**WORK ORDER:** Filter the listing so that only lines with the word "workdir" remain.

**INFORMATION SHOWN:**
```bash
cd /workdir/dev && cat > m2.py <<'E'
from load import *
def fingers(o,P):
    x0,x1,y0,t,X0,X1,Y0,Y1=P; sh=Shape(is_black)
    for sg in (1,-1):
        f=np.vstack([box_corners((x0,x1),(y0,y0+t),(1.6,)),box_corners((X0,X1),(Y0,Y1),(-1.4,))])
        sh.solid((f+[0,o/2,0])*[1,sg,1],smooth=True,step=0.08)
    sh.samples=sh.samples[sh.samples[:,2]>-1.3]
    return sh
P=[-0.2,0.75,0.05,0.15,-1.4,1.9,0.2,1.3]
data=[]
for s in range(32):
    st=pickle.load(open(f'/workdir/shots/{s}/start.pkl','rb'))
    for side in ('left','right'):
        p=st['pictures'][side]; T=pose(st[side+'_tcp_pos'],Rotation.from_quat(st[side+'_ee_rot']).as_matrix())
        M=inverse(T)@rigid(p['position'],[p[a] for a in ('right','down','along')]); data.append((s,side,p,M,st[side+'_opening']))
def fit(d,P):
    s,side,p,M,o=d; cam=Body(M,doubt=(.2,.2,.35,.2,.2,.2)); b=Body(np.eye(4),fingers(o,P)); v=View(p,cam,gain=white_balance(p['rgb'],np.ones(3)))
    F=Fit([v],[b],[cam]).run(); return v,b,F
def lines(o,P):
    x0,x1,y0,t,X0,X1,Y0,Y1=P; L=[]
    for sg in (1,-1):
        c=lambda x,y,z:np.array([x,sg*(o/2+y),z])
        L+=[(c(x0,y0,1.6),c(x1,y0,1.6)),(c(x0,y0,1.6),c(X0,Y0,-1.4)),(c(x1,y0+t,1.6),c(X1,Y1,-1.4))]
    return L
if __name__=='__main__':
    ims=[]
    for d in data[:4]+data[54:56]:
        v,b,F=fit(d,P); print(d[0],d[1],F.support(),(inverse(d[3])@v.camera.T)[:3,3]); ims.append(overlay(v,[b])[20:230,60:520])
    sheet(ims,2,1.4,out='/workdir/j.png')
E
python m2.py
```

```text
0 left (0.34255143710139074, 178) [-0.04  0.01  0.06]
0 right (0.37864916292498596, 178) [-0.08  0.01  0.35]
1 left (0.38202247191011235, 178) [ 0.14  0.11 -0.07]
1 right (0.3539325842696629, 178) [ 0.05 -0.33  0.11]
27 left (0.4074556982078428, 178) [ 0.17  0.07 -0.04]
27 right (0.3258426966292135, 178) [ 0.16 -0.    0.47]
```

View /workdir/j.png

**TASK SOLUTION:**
cd /workdir/dev && cat > m2.py <<'E'
    st=pickle.load(open(f'/workdir/shots/{s}/start.pkl','rb'))
    sheet(ims,2,1.4,out='/workdir/j.png')
View /workdir/j.png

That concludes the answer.